El sol baña la tarde; su luz y sus rayos dominan los espacios. El viento se entretiene jugando con las hojas caídas, haciéndolas danzar en espiral para luego dejarlas caer, como un niño que suelta un juguete para ir a entretenerse con otro.
El parque es un hervidero. La alegre algarabía de los niños, semejantes a aves que revolotean de un lugar a otro, llena con risas y gritos toda la estancia. Desde las ramas de los árboles, los pájaros parecen acompañar con sus trinos, como un fondo musical, toda aquella explosión de vida.
Él camina sin prisa, en silencio, distraídamente. Dentro de sí, siente todo el vibrar de la vida a su alrededor. El cielo, azul profundo, se extiende como un telón de fondo donde los colores del atardecer —naranjas, rosados, un leve bermejo— pintan líneas suaves y casi transparentes.
Un pensamiento persistente, gestado en sus emociones, lo impulsaba. Es un eco que tiende a expandirse. De pronto, sintió el viento como una mano invisible que le hacía planear, una sensación de libertad cobró vida en sus sentidos…notó que tenía alas.
Un grito salvaje brota de su garganta: “Klee-ee-ee”. Es un águila real en pleno vuelo. El viento acaricia sus plumas mientras planea sobre la ciudad. Desde las alturas, sus sentidos se agudizan: oye sonidos que flotan en el aire, distingue movimientos mínimos en la distancia. Se posa en un peñasco que sobresale como una atalaya. Siente la fuerza de sus garras aferradas a la piedra, el latir acelerado de su corazón.

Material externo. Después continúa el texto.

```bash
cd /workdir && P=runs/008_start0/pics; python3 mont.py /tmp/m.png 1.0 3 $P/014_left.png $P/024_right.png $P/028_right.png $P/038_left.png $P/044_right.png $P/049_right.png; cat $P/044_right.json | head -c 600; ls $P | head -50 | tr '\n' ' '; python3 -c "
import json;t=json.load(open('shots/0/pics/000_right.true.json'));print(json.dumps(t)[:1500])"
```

Su mirada penetra el horizonte. Divisa una presa. Se lanza en picada, veloz, decidido. En un instante, sus garras la atrapan.
Un balón de fútbol ha rodado hasta sus pies. Con reflejos de arquero, lo detiene y se lo pasa al niño que se le acerca.
El pensamiento no se disuelve; revolotea en su mente, como rugido que busca expandirse y hacerse incansable.
De pronto, algo sucede en su cuerpo. Se nota a sí mismo transformado: camina en cuatro patas, siente bajo sus pasos las almohadillas firmes de sus extremidades, y un rugido brota desde lo más profundo de su garganta. Es fabuloso. Es un león. Imponente, majestuoso, dueño absoluto del parque.
Su olfato se ha agudizado; los olores lo asaltan con la fuerza de imanes atrayendo metales. Sacude su melena con fuerza y, de un salto poderoso, se encuentra frente al portal de un edificio.
Saca su llave, sube las escaleras y entra a su apartamento. Allí estás tú. Como siempre. Tu mirada es fría, distante. El abrazo con el que lo recibes no abriga: es mudo, sin alma. Eres tú, vieja conocida. Soledad. Inseparable. Silenciosa.